But in time, polio program leaders managed to build the political will to resume the vaccination drive by convincing provincial authorities of the need for it, Orenstein said. He added that he thinks overcoming the opposition in Pakistan is possible, "but I don't want to minimize what has to be overcome."

He said he has heard talk of moving the eradication target date back several years, but nothing specific. "The big concern to me is to try and move as quickly as possible. We're already 13 years behind the original goal [of 2000]. The longer it takes, it becomes harder to sustain the kind of commitment needed for the campaigns."

Eradicating polio involves "a lot of issues" that didn't exist with smallpox, said Orenstein, who participated in the smallpox battle. "Nevertheless, we're 99.9% of the way there. . . . If we give up, we're likely to have major outbreaks of polio around the world."

Among the complications with polio is the problem of vaccine-derived viruses that can mutate to become virulent. The mass polio campaigns use trivalent (three-strain) oral vaccines with live attenuated, or weakened, viruses.

Under conditions of low immunization coverage, Orenstein noted, a vaccine virus can reproduce in the intestines, spread, and in rare cases become virulent like wild viruses.
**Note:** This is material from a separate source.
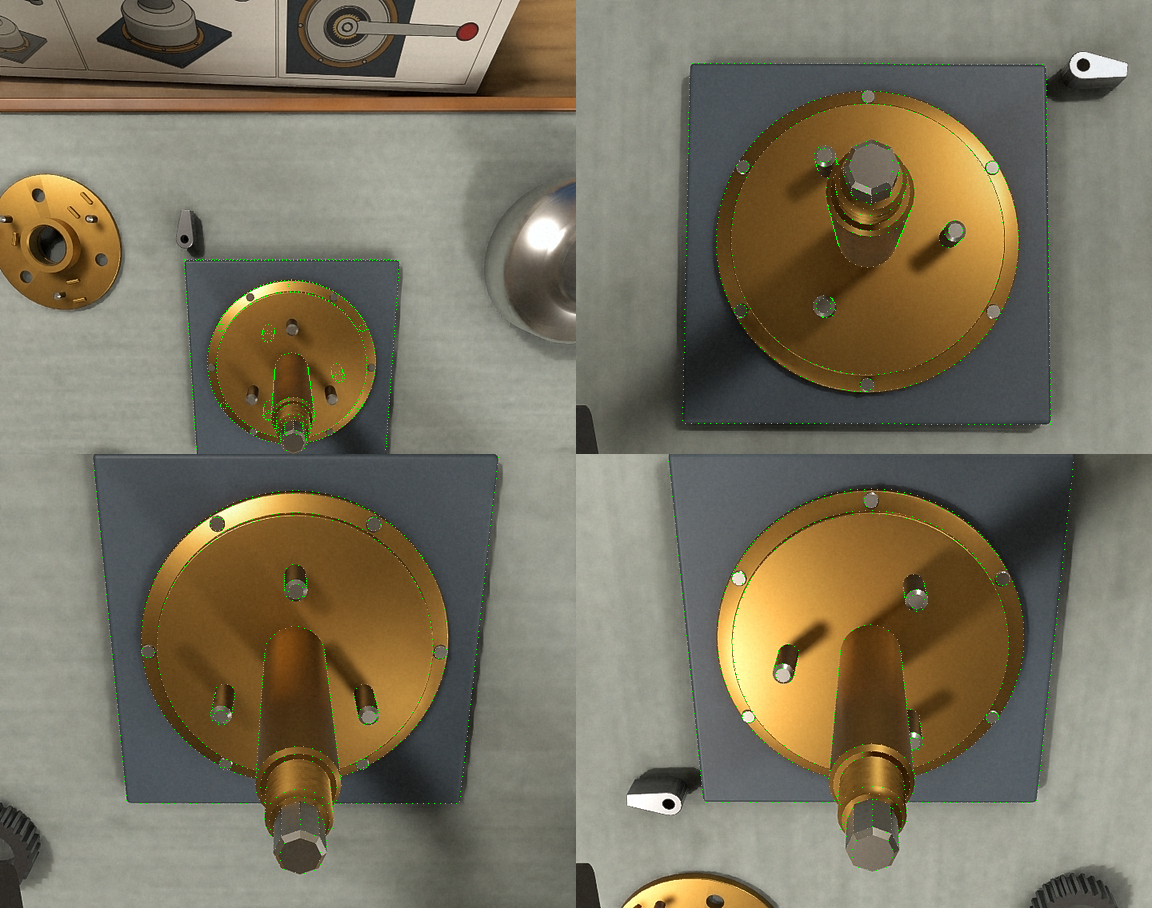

The problem happens most often with poliovirus type 2.

Bari said that, because of this risk, the WHO's Strategic Advisory Group of Experts on immunization (SAGE) has recommended that the WHO start considering an eventual switch from a trivalent to a bivalent oral vaccine, covering types 1 and 3. "Clearly type 2 polio is a much greater risk" regarding vaccine-derived viruses, and wild type 2 viruses have largely been eliminated, she said.

But if type 2 is dropped from the oral vaccine, populations will still need protection against vaccine-derived type 2 viruses, Bari said. Consequently the WHO is considering using an inactivated polio vaccine for type 2. The hitch with that is that it's much more costly than oral vaccines and is injected, requiring trained health workers to administer it.

"It needs to be a lot cheaper," Bari said. Researchers are looking for ways to lower the cost, such as reducing the dose or giving the vaccine intradermally.

Another expert who believes that the eradication must continue at full throttle despite the troubles in Pakistan is Neal Halsey, MD, director of the Institute for Vaccine Safety at the Bloomberg School of Public Health at Johns Hopkins University.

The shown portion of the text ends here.